11:30 AM - 12:00 PM (EDT)

Multiphysics simulation plays an important role in driving faster and more cost-effective research and development (R&D) of optical components, which can vary in size from subwavelength range to optically large devices.

COMSOL Multiphysics® offers unique multiphysics modeling capabilities, which enables users to predict and optimize these couplings, exploiting the benefits to develop superior product ideas or suppress unwanted effects. In addition, with its built-in Application Builder and Model Manager, COMSOL Multiphysics® provides an ecosystem of functionality that facilitates collaboration across departments as well as structured and lean management of simulation data.

In this session, you will learn about current optics and photonics modeling trends at leading research institutes and R&D departments within the industry. You will see how these trends are inspired or enabled by multiphysics modeling and simulation apps.

Sven Friedel

12:00 PM - 12:30 PM (EDT)

Compact, flat metalenses are emerging as viable alternatives to traditional bulky refractive lenses for use in industrial and scientific applications, such as cell phone cameras, CMOS imaging sensors, spectrometers, and augmented reality systems. Designing metalens systems, however, typically requires deep physics knowledge and significant design experience. MetaOptic Designer, a fully automated technology developed by Synopsys, has dramatically simplified metalens design complexity. With minimum inputs required, designers at all levels of expertise can create novel metalens designs quickly and easily. Based on market demand and feedback, significant improvements have been made in MetaOptic Designer since its initial release in 2022. Join the session to learn more about this groundbreaking metalens design tool.

Chenglin Xu

12:30 PM - 1:00 PM (EDT)

High-throughput metrology control of optical components is critical for lens development, process optimization, and mass production.

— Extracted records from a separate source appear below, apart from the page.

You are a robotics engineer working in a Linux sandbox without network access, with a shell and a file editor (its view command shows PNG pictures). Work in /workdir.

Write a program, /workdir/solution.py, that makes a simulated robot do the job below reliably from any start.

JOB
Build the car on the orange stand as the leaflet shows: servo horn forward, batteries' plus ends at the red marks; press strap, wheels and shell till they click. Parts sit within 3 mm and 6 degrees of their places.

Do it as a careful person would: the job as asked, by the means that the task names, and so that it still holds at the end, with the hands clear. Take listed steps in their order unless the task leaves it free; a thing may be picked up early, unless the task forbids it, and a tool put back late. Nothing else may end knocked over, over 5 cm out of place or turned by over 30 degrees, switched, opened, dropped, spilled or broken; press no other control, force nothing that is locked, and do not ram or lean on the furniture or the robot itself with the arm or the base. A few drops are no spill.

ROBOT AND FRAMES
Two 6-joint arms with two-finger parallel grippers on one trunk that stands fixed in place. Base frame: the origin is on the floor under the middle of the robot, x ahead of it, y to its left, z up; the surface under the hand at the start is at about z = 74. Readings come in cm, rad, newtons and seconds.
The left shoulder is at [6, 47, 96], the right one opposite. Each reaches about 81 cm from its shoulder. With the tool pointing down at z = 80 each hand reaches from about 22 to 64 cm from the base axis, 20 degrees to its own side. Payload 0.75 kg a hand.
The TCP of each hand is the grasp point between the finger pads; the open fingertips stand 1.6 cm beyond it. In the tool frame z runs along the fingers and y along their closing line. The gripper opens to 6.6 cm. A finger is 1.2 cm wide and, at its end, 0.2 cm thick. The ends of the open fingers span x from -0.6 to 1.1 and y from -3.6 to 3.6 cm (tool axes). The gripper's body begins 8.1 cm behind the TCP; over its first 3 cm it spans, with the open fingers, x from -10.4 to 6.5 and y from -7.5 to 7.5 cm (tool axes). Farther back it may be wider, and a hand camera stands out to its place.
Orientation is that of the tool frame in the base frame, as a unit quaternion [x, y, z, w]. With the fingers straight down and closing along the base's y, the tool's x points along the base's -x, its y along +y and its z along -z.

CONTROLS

In this TechTalk it will be discussed how white light interferometry (WLI) has the capability to encompass several optical components in a large field of view while maintaining subnanometer height resolution and micron-level lateral resolution. WLI is an ideal optical measurement technique for characterizing these types of surfaces. Bruker’s industry-leading WLI solutions combine automation and on-the-fly analysis to enable comprehensive reports on lens parameters. This TechTalk also covers curvature analysis through the Zernike coefficient, defect monitoring and deviation from ideal aspheric shape. 

Sandra Bergmann

1:00 PM - 1:30 PM (EDT)

For UV, EUV, and X-ray wavelength applications, optics must be extremely smooth to avoid scattering, which affects image quality, signal-to-noise, and other critical optical performance properties. The typically high incident energy can also degrade optics quickly.  In order to ensure sub-nanometer level smoothness for optical performance, a reliable, reproducible measurement method is critical.  But, while newer manufacturing techniques have enabled production of supersmooth optics, the metrology to accurately measure these surfaces has lagged behind.

This presentation will discuss some of the challenges of measuring sub-nanometer level surface roughness and compare the different measurement techniques for these types of measurements available today.  It will also introduce a novel vibration-insensitive measurement technique that has demonstrated advanced capabilities in measuring super-smooth optics, especially in noisy environments.

Last, the talk will discuss different factors to consider while choosing a technology to measure super smooth optics, such as spatial requirements, repeatability, size of the optic, and environmental considerations such as vibration, turbulence, and automation requirements.

Erik Novak

1:30 PM - 2:30 PM (EDT)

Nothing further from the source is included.